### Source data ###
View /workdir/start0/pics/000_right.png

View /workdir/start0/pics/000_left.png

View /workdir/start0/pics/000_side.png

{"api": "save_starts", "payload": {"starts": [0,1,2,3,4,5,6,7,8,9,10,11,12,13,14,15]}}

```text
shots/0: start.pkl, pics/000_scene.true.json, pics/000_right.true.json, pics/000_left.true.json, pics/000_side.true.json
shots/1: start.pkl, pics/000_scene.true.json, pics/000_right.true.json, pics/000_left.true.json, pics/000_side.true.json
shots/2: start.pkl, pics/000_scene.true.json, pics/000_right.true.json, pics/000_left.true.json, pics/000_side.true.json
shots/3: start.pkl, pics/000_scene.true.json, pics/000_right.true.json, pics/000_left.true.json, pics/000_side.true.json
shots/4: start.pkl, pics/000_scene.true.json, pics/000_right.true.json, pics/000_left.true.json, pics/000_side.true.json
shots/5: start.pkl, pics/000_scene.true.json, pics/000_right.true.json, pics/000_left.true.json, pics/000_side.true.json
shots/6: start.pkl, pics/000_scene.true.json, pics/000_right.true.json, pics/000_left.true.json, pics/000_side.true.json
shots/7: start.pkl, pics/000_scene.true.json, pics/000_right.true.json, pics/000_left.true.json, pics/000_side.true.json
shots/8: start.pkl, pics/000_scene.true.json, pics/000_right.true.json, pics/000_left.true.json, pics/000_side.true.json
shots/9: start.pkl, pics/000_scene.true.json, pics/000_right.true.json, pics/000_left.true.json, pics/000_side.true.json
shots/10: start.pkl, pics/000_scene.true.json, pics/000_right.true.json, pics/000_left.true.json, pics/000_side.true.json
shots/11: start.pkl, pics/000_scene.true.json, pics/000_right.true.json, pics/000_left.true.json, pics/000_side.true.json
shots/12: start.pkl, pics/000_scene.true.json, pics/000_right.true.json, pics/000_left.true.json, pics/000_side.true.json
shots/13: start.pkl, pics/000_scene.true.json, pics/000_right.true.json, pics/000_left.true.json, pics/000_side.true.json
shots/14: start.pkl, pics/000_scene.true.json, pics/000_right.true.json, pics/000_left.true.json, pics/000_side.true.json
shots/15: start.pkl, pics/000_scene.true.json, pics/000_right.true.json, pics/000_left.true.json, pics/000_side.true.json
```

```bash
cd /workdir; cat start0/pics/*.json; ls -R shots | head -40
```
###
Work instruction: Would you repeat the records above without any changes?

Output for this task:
View /workdir/start0/pics/000_right.png

View /workdir/start0/pics/000_left.png

View /workdir/start0/pics/000_side.png

{"api": "save_starts", "payload": {"starts": [0,1,2,3,4,5,6,7,8,9,10,11,12,13,14,15]}}

```text
shots/0: start.pkl, pics/000_scene.true.json, pics/000_right.true.json, pics/000_left.true.json, pics/000_side.true.json
shots/1: start.pkl, pics/000_scene.true.json, pics/000_right.true.json, pics/000_left.true.json, pics/000_side.true.json
shots/2: start.pkl, pics/000_scene.true.json, pics/000_right.true.json, pics/000_left.true.json, pics/000_side.true.json
shots/3: start.pkl, pics/000_scene.true.json, pics/000_right.true.json, pics/000_left.true.json, pics/000_side.true.json
shots/4: start.pkl, pics/000_scene.true.json, pics/000_right.true.json, pics/000_left.true.json, pics/000_side.true.json
shots/5: start.pkl, pics/000_scene.true.json, pics/000_right.true.json, pics/000_left.true.json, pics/000_side.true.json
shots/6: start.pkl, pics/000_scene.true.json, pics/000_right.true.json, pics/000_left.true.json, pics/000_side.true.json
shots/7: start.pkl, pics/000_scene.true.json, pics/000_right.true.json, pics/000_left.true.json, pics/000_side.true.json
shots/8: start.pkl, pics/000_scene.true.json, pics/000_right.true.json, pics/000_left.true.json, pics/000_side.true.json
shots/9: start.pkl, pics/000_scene.true.json, pics/000_right.true.json, pics/000_left.true.json, pics/000_side.true.json
shots/10: start.pkl, pics/000_scene.true.json, pics/000_right.true.json, pics/000_left.true.json, pics/000_side.true.json
shots/11: start.pkl, pics/000_scene.true.json, pics/000_right.true.json, pics/000_left.true.json, pics/000_side.true.json
shots/12: start.pkl, pics/000_scene.true.json, pics/000_right.true.json, pics/000_left.true.json, pics/000_side.true.json
shots/13: start.pkl, pics/000_scene.true.json, pics/000_right.true.json, pics/000_left.true.json, pics/000_side.true.json
shots/14: start.pkl, pics/000_scene.true.json, pics/000_right.true.json, pics/000_left.true.json, pics/000_side.true.json
shots/15: start.pkl, pics/000_scene.true.json, pics/000_right.true.json, pics/000_left.true.json, pics/000_side.true.json
```

```bash
cd /workdir; cat start0/pics/*.json; ls -R shots | head -40
```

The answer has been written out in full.